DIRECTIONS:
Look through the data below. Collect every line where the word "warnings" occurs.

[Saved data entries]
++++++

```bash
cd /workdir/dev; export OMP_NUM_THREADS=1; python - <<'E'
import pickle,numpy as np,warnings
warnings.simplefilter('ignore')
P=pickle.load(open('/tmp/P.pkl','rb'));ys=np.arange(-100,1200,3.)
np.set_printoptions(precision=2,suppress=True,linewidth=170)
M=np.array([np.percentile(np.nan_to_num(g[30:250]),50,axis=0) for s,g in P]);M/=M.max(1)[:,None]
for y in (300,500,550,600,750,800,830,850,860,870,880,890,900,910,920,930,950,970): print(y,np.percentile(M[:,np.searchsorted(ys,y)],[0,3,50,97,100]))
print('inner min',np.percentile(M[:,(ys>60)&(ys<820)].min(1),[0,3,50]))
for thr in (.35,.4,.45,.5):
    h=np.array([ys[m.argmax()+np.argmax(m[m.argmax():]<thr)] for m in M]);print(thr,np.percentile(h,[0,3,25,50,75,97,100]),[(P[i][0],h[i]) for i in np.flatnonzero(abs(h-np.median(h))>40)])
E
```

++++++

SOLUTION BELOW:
import pickle,numpy as np,warnings
warnings.simplefilter('ignore')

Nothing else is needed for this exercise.